Osric with his gentlemanly bearing, wore a black cashmere coat over a dark grey suit. This outfit accentuated his arrogant and distinguished air. Osric’s gaze was so intense that it was as if it penetrated through the flowers and the wood of the coffin to see Lambert’s dead and made-up face. The grey-white sky was a good backcloth for the dark browns and greens of the fir trees. Lambert knew to the end how to present a scene to get the maximum benefit. Even the weather was on his side, on the point of raining but holding off until the final act had been played. Yes, Lambert had been one of the best directors but now, no. It was all over for him, just like it was for any poor wretch. He had to be feeling very bad to find out that in the place wherever he was, that he was just one more. He had never learned that you can only direct and manipulate people in the theatre. He wanted to direct them in everything, even organizing their interviews with the papers and the magazines that adored him and were friendlier to him. Osric admitted that Lambert had been good, but that it was all over now. He was not as good as he had thought. Any kind of criticism or puff of wind coming from the opposite direction against his latest work, and Lambert became more like a hysterical woman than a mature man. His vanity didn’t allow him to have close-up photos in case the camera showed up the wrinkles and the rinsed hair. Osric was not criticising Lambert for having such whims, but he wanted him to understand that a great man isn’t made smaller because he has wrinkles or white hair. His complaint was that Lambert refused to see his own ageing and a camera would not be able to hide it. Lambert was furious because when he asked Osric his opinion about the wrinkles and Osric had replied that they were evident to everyone, he was offended and had insulted Osric. When the tour was finished, Osric knew that his life as a professional actor was no more. However, since the last meeting between Osric and Lambert, the former felt he was his own man. Osric made a good living as a publicity model on television. He realised that Lambert would never have been able to bear the idea of an actor made by him would one day appear in publicity and earn more money than when he was in the theatre " and be happy at the same time. Osric bent his head down as the priest continued praying.

 

Pearl looked at them one by one in turn. Tania and Osric. She paid no attention to Alan. Who were Tania and Osric? According to Lambert they were a pair of ungrateful people who had made fun of him, who had taken the best from him and then left him. Sometimes in the early mornings when he was still able to stand upright, Lambert had gone up to Pearl’s flat, or they would go for a drive in her car through the deserted streets so as to have a chat. Pearl listened and Lambert talked. And how he talked! Of how ungrateful people were, and the lack of confidence in him as a director after so many years. This was the decline of Lambert but he was incapable of seeing it. He was a hundred per cent egoist, he had it all. When Pearl could scarcely keep her eyes open he insisted on going to another place.
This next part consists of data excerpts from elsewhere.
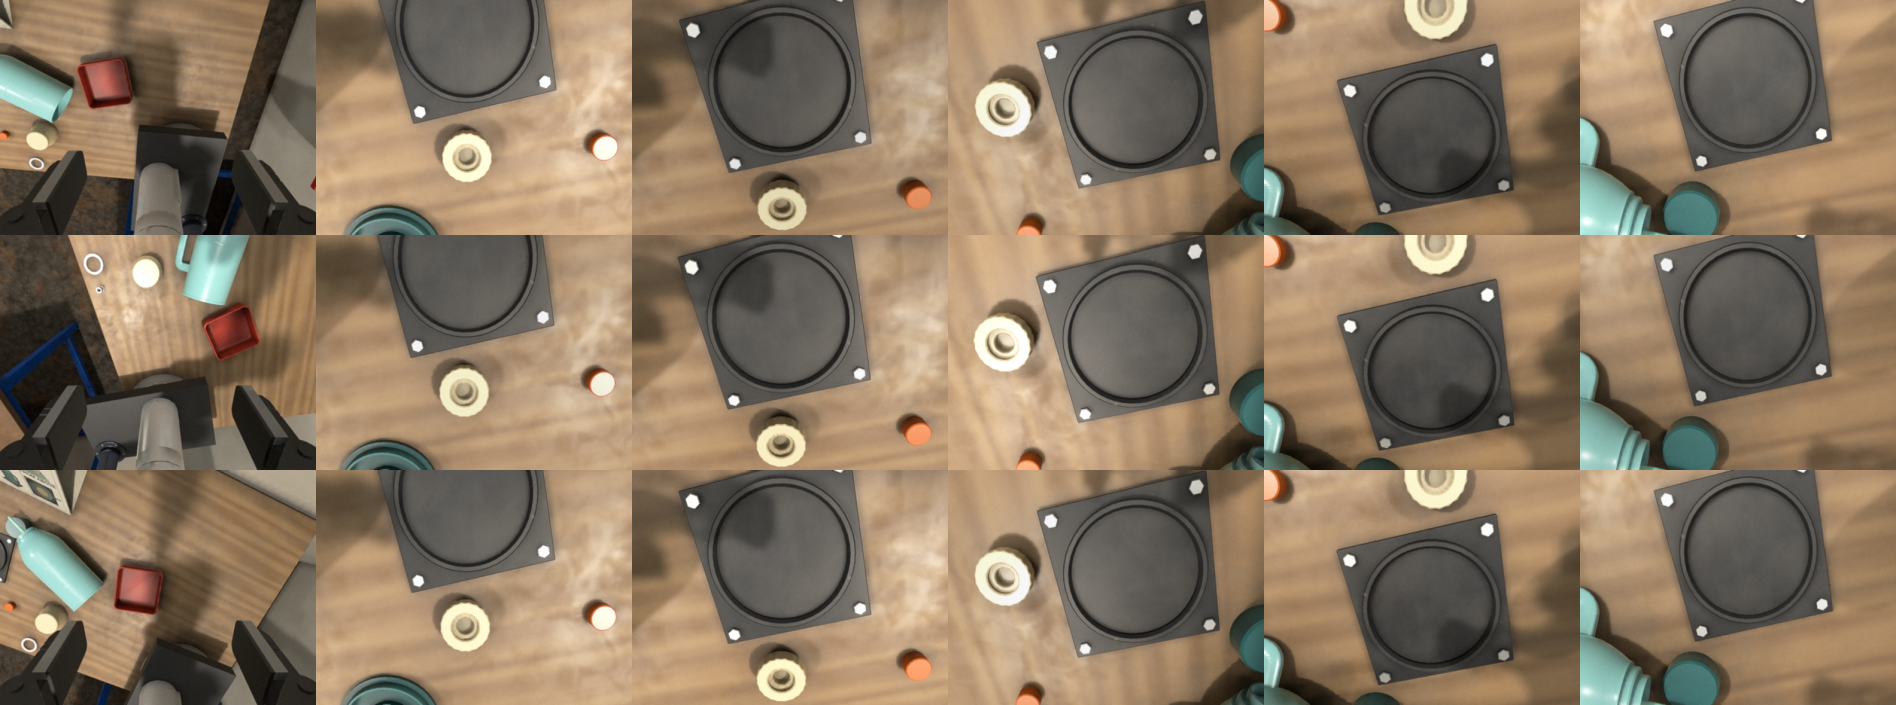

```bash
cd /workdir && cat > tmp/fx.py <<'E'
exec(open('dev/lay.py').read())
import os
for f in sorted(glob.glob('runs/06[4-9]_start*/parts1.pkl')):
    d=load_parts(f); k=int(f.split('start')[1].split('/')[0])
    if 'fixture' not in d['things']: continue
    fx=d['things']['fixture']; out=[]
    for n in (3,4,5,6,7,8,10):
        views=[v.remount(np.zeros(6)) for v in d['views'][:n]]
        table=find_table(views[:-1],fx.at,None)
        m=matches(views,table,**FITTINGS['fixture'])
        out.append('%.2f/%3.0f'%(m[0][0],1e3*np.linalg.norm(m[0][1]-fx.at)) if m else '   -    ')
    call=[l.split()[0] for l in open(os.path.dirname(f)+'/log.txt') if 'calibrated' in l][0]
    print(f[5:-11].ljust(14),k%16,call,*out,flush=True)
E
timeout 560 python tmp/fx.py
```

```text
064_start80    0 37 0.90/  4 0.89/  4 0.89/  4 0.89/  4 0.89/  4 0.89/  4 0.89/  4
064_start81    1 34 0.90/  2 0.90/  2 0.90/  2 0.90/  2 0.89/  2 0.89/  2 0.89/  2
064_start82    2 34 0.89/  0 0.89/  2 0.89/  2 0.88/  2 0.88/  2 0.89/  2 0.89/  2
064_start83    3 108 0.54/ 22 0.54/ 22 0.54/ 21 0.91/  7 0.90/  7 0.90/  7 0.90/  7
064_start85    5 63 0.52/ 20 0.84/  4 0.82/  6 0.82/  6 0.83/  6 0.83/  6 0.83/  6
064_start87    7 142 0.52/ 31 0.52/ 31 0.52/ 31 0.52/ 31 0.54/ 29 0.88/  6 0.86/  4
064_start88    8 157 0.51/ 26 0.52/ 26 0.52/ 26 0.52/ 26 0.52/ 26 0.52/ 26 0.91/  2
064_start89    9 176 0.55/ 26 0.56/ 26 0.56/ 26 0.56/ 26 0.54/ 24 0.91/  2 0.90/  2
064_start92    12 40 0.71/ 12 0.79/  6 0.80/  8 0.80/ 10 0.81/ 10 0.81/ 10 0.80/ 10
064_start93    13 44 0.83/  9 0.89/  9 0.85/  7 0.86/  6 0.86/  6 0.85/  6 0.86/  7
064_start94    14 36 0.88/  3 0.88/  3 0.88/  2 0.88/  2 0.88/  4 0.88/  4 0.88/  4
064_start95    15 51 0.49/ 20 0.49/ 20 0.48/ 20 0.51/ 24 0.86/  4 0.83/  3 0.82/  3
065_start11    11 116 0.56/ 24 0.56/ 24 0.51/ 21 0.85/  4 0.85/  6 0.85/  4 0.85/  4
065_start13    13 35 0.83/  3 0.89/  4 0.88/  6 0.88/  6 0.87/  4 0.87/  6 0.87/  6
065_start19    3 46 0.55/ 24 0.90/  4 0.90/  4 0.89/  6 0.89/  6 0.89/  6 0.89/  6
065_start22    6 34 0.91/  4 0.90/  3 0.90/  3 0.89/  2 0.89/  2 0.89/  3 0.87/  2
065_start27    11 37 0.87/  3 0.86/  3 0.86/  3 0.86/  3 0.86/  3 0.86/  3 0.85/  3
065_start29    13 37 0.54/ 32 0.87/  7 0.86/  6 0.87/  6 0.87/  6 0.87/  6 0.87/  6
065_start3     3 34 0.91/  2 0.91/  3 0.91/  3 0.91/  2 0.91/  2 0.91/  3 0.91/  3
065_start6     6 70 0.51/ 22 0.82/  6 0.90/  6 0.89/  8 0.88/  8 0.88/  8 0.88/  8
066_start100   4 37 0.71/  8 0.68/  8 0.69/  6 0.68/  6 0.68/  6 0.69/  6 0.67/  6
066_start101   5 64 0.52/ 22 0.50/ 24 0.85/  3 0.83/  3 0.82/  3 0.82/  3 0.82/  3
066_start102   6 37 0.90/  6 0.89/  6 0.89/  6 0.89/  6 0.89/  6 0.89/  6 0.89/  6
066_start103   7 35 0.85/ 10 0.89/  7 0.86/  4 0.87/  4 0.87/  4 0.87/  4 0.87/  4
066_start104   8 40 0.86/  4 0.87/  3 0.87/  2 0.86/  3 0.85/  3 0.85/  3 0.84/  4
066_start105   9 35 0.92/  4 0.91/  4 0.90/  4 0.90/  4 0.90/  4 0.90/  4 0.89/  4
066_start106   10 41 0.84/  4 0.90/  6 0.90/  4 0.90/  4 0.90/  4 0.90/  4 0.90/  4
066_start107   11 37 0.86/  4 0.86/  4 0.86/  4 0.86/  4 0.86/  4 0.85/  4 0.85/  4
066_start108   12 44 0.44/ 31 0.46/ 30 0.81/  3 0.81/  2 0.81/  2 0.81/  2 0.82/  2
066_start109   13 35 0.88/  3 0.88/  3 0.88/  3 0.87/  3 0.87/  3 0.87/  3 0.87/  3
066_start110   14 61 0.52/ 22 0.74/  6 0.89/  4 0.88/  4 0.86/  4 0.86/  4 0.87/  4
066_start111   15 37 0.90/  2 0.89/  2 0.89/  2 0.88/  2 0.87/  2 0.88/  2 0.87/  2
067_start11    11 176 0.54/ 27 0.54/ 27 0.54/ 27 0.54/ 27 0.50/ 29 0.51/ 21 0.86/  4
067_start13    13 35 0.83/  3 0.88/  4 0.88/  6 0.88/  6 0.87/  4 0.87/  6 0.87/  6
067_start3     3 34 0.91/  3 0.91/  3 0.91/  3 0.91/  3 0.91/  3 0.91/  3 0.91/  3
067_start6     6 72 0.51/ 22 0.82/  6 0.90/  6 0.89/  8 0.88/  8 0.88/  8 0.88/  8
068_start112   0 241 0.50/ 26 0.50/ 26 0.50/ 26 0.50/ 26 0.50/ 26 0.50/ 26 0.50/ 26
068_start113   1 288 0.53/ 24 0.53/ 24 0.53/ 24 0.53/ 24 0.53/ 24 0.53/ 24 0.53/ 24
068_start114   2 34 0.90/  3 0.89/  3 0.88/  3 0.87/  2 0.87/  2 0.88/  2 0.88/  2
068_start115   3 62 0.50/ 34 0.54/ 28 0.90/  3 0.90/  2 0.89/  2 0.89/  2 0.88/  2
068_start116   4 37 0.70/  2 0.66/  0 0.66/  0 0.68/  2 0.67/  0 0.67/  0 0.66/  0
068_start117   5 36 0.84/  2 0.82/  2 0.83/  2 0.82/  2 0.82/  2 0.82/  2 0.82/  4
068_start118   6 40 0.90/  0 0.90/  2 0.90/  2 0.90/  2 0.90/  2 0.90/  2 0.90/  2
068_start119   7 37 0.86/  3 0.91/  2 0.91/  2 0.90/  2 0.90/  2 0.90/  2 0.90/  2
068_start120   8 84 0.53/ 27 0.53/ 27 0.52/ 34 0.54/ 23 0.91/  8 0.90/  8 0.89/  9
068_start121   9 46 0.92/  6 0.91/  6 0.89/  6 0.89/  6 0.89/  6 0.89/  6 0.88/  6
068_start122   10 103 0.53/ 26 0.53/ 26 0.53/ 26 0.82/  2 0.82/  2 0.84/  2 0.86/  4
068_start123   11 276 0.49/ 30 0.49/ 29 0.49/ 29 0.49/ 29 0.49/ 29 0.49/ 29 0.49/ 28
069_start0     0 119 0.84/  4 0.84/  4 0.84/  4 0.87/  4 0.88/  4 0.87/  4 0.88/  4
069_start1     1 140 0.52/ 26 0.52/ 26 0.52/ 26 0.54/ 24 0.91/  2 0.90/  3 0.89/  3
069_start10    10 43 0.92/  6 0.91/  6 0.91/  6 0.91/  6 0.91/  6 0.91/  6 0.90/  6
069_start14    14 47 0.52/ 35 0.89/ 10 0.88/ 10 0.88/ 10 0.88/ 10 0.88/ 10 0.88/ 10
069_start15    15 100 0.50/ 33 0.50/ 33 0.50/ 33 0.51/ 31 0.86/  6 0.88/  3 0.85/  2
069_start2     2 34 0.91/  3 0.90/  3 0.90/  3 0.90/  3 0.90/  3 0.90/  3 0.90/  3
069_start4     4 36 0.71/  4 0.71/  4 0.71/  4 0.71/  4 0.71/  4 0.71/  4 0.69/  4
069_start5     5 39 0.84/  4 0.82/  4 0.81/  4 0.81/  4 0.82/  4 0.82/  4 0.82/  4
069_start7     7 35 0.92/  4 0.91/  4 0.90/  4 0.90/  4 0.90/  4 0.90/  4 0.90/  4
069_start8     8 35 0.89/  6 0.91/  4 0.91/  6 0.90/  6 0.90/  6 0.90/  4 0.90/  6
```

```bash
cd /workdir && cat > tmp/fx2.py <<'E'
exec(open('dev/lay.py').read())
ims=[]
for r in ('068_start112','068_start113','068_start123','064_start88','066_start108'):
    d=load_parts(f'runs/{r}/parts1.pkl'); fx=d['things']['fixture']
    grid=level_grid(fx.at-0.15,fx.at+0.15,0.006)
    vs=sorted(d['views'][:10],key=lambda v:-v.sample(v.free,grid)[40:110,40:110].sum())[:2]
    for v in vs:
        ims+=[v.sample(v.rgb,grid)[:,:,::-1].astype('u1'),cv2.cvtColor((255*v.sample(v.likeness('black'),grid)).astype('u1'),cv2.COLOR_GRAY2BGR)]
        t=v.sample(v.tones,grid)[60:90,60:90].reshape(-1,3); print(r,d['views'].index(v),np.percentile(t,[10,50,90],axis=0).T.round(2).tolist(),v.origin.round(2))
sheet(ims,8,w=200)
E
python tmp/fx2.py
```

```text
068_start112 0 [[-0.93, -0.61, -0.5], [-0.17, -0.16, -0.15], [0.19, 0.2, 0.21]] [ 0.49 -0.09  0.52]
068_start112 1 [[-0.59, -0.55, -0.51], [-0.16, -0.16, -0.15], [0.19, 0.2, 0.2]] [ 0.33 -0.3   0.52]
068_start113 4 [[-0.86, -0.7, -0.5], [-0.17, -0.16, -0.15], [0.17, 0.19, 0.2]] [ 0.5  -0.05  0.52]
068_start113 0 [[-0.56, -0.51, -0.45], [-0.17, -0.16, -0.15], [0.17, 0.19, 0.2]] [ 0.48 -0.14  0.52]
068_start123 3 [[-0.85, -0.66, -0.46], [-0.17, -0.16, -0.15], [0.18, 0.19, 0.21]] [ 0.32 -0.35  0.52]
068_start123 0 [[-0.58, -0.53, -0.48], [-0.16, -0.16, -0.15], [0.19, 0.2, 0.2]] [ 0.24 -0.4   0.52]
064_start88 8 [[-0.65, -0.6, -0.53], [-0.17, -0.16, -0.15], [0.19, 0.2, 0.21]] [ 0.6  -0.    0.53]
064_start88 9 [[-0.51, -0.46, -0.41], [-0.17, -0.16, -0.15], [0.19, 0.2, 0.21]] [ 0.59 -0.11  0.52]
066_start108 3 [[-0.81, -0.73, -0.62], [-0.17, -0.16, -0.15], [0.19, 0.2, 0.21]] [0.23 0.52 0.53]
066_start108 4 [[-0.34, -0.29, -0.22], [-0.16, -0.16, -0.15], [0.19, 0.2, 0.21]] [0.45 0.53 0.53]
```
There was nowhere open and Pearl told him so, but eventually they found one that was still open. It didn’t matter what the place was like as long as it was open. During the last months of his life Pearl felt sorry for him, but at the same time wanted to get him out of her life. One day he went to the club looking like a dead man and she told him so. He roared with laughter and said, “It’s a fact. I am dying.” Pearl had no answer.

Seeing the expression on her face Lambert continued, “I’ve got bone cancer and in a few weeks I shan’t be able to come here. Will you come to visit me at the hospital?”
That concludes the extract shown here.